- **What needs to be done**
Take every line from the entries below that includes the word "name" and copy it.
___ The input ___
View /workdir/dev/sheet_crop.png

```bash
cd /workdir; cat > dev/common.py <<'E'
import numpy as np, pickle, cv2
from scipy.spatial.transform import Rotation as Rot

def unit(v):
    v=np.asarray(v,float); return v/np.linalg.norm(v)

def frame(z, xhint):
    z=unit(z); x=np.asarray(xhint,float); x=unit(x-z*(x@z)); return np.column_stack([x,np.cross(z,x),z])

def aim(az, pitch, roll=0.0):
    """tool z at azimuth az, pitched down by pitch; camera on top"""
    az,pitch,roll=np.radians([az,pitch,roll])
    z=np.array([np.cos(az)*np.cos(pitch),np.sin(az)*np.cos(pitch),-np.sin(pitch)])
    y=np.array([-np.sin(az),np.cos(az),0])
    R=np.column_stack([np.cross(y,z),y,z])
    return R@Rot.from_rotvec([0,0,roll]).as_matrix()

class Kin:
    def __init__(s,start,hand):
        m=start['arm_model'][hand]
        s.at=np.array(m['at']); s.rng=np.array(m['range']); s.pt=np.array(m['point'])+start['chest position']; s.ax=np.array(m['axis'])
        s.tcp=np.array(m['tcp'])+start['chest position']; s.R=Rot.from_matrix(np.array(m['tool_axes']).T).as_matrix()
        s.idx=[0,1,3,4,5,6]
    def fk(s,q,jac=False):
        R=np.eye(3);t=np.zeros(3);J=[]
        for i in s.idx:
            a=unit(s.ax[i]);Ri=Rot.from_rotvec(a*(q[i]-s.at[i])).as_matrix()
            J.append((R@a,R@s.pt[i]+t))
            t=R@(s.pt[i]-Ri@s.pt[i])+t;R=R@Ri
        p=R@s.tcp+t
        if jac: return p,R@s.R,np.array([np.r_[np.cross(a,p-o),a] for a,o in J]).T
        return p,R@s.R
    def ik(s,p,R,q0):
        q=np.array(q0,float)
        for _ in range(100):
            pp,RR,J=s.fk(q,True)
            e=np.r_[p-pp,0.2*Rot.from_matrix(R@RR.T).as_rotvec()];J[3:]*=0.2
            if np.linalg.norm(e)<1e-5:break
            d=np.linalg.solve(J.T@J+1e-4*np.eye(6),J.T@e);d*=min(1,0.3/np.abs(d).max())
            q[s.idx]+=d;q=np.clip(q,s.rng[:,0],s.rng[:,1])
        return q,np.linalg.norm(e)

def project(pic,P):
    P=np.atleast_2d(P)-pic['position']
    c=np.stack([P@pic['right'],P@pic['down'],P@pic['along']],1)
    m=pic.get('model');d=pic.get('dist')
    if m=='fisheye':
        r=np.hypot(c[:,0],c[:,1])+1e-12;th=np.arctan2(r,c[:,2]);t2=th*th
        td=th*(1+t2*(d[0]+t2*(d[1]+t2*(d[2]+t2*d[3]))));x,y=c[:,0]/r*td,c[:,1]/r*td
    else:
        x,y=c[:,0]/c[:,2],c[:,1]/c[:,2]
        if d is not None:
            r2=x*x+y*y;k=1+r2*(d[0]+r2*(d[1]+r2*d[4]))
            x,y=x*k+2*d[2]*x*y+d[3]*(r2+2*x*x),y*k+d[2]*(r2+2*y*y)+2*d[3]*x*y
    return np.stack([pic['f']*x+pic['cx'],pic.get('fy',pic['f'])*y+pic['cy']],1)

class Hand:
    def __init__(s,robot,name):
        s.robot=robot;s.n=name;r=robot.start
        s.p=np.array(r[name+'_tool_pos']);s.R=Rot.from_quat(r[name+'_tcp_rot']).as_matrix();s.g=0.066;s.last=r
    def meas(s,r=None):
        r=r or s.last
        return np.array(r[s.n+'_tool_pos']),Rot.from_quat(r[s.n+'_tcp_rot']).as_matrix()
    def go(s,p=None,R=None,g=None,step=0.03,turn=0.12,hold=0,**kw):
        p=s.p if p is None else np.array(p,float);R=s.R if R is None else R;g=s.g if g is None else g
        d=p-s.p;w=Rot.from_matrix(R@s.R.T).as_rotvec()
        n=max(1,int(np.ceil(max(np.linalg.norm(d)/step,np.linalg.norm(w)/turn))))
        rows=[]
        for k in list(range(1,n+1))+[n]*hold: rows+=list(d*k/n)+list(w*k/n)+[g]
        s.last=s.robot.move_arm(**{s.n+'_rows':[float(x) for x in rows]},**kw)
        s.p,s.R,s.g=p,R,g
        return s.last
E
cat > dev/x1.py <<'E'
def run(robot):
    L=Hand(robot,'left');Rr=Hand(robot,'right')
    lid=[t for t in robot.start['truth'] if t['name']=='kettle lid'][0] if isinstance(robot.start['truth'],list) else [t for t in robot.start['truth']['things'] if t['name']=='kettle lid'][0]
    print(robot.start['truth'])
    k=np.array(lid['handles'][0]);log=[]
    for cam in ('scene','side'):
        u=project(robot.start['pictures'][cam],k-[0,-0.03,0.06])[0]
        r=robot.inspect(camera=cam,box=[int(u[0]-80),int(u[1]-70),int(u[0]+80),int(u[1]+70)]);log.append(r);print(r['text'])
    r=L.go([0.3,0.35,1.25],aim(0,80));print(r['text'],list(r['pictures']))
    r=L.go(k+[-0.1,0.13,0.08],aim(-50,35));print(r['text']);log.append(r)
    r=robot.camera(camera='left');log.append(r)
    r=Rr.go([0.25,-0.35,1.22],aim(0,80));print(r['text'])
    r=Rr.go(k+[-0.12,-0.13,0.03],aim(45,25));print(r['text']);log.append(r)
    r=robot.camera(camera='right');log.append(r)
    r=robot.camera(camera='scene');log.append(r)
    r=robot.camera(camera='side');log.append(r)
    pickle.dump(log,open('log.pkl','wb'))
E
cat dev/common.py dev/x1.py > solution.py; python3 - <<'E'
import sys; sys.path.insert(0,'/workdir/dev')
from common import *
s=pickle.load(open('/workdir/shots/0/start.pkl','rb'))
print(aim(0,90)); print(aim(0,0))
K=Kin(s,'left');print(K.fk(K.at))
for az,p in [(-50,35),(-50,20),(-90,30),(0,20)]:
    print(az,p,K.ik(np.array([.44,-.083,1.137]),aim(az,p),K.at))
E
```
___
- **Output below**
    def __init__(s,robot,name):
        s.robot=robot;s.n=name;r=robot.start
        s.p=np.array(r[name+'_tool_pos']);s.R=Rot.from_quat(r[name+'_tcp_rot']).as_matrix();s.g=0.066;s.last=r
    lid=[t for t in robot.start['truth'] if t['name']=='kettle lid'][0] if isinstance(robot.start['truth'],list) else [t for t in robot.start['truth']['things'] if t['name']=='kettle lid'][0]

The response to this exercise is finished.